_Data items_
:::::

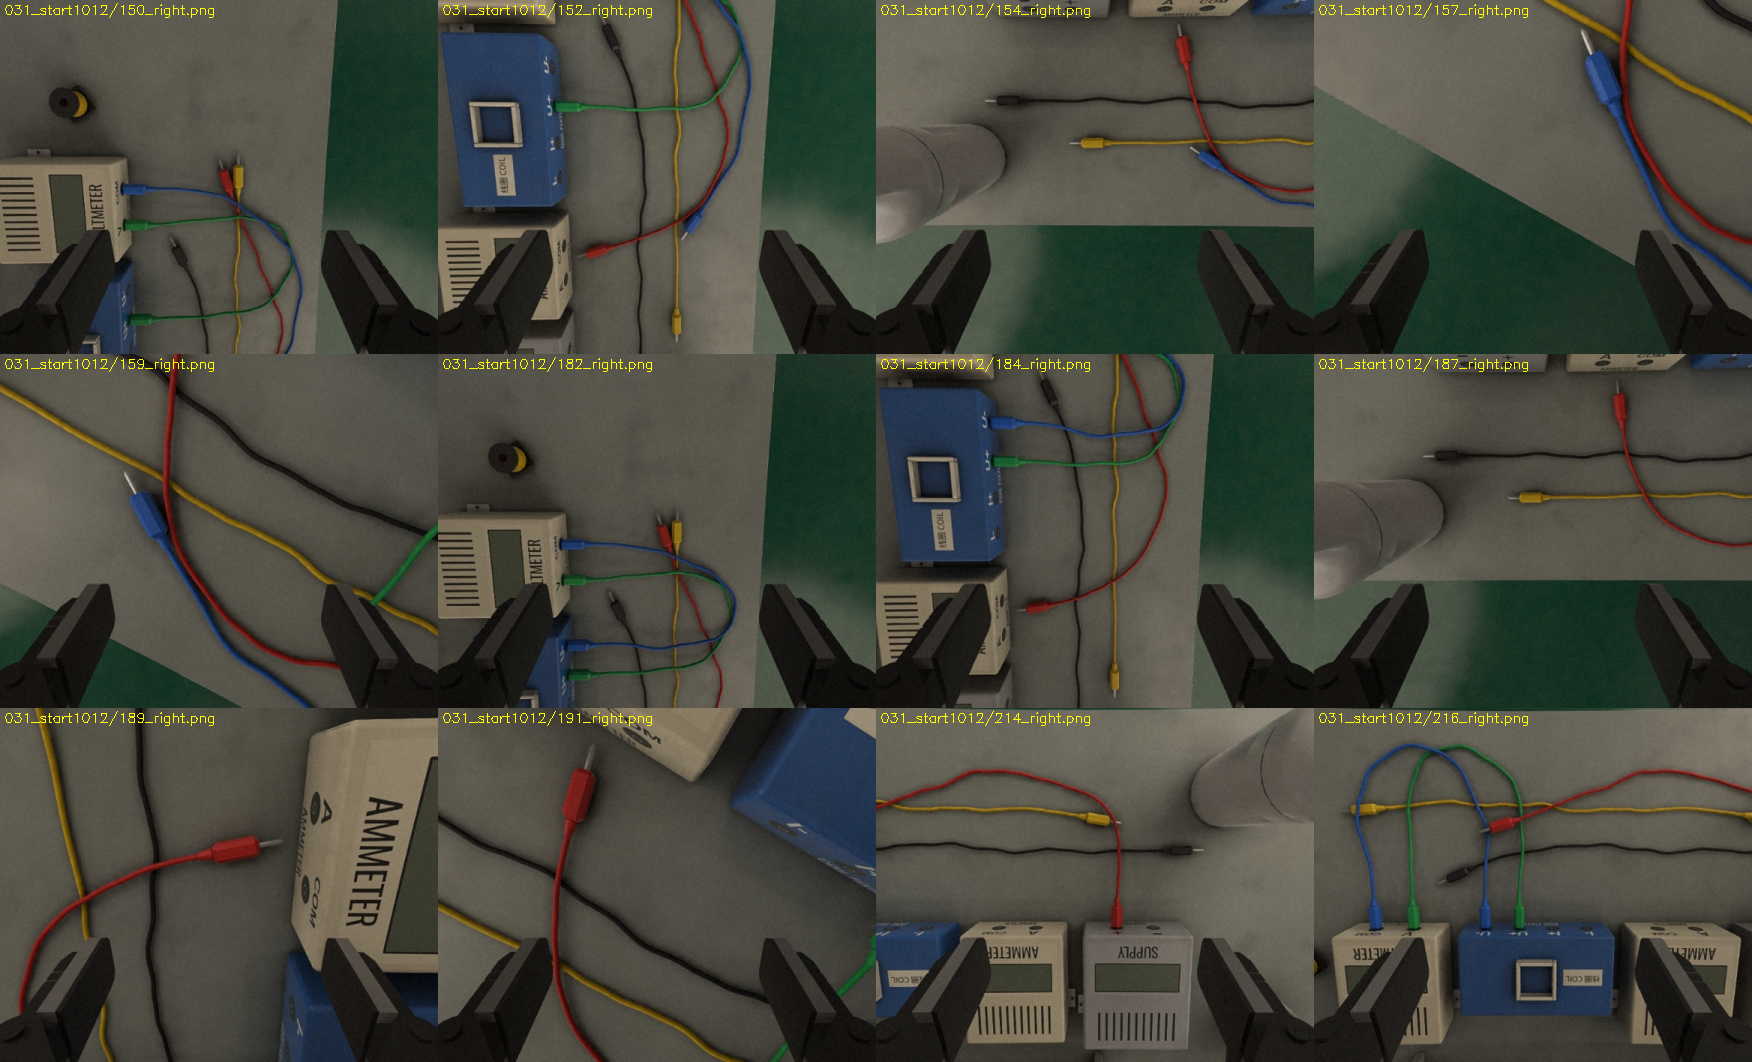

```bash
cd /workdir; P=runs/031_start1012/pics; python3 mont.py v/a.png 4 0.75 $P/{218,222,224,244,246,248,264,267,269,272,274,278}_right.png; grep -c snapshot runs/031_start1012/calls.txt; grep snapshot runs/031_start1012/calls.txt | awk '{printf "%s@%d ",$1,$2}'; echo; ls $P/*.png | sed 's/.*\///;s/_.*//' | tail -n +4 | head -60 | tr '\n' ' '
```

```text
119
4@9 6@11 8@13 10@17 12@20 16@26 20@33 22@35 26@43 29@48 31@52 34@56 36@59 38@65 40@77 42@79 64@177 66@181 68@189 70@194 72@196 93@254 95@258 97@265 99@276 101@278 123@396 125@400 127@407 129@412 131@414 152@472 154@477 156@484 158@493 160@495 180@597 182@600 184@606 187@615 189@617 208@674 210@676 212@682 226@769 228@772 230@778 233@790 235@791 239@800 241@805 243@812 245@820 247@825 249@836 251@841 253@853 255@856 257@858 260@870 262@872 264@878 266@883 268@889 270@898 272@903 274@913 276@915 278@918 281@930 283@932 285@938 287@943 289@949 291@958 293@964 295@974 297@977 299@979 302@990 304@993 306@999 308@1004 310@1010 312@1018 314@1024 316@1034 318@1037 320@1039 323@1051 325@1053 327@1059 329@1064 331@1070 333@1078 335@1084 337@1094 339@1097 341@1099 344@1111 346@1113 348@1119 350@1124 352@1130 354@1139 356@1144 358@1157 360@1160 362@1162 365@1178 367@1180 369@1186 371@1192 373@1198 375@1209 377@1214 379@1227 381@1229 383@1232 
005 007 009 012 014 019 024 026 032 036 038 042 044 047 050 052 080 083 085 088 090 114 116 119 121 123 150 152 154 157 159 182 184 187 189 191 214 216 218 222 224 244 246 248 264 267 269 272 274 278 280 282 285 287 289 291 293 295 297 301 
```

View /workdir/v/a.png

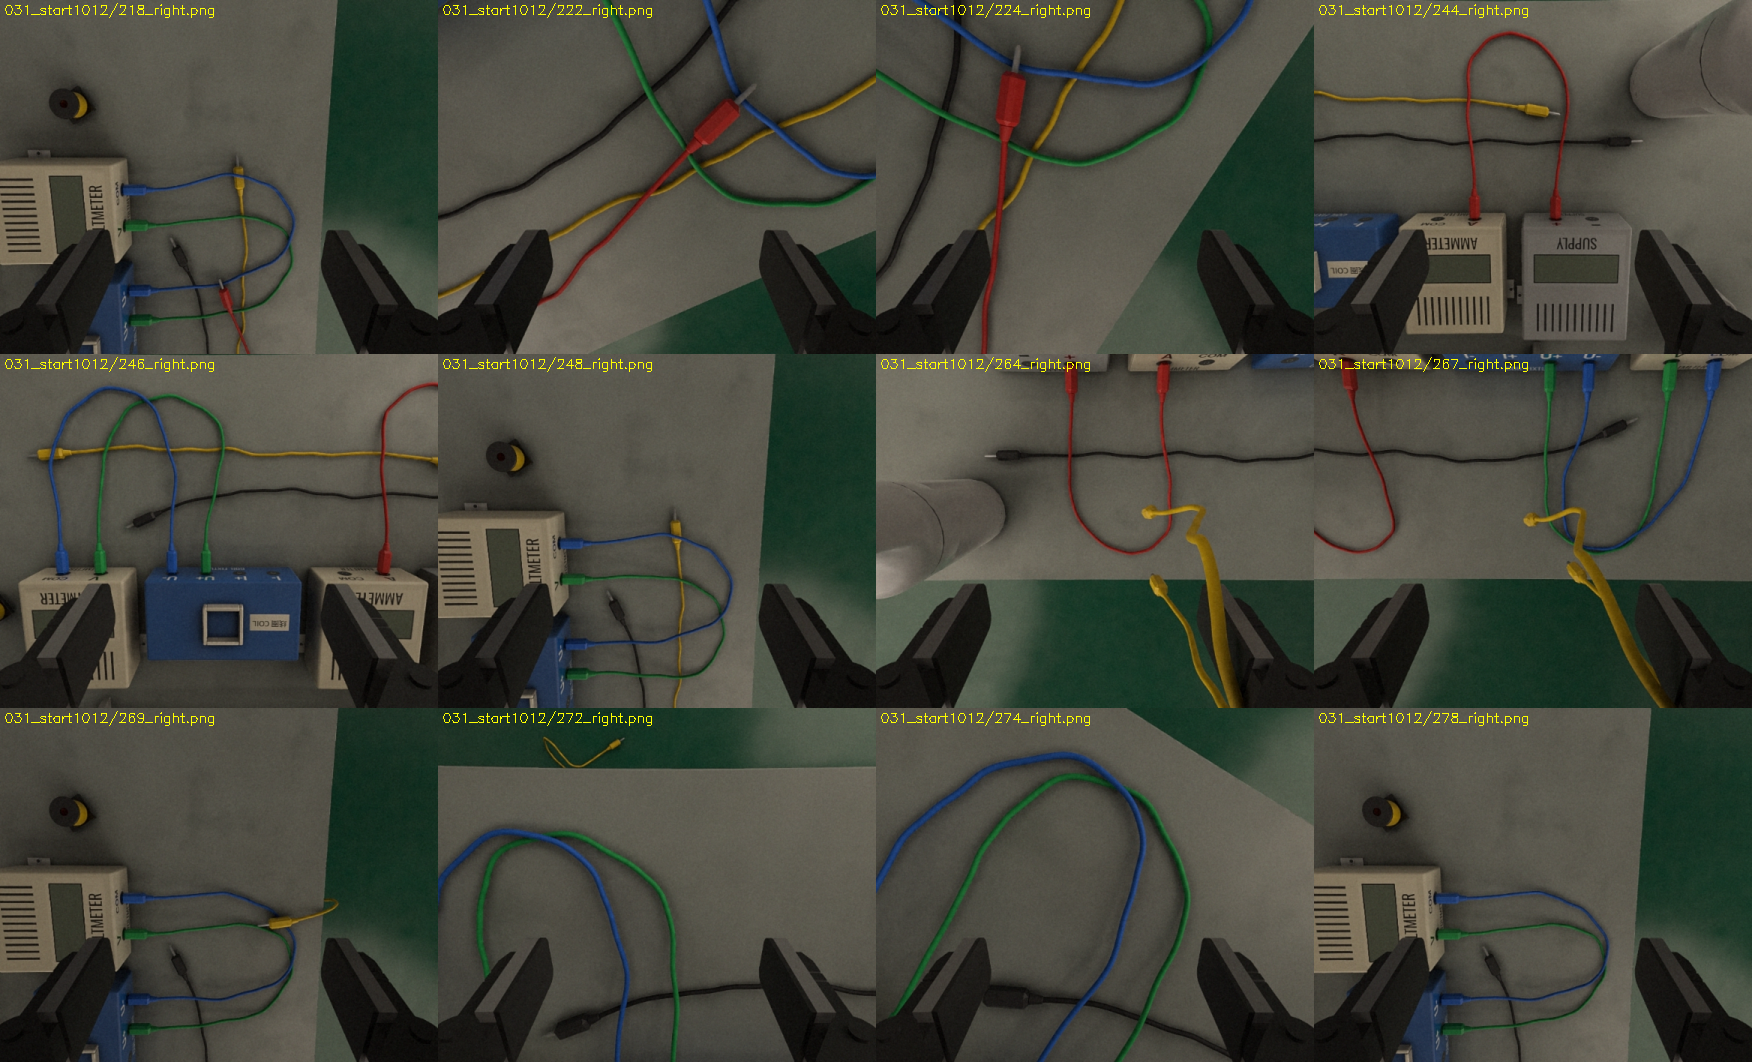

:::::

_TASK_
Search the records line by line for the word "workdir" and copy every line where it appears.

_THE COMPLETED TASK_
cd /workdir; P=runs/031_start1012/pics; python3 mont.py v/a.png 4 0.75 $P/{218,222,224,244,246,248,264,267,269,272,274,278}_right.png; grep -c snapshot runs/031_start1012/calls.txt; grep snapshot runs/031_start1012/calls.txt | awk '{printf "%s@%d ",$1,$2}'; echo; ls $P/*.png | sed 's/.*\///;s/_.*//' | tail -n +4 | head -60 | tr '\n' ' '
View /workdir/v/a.png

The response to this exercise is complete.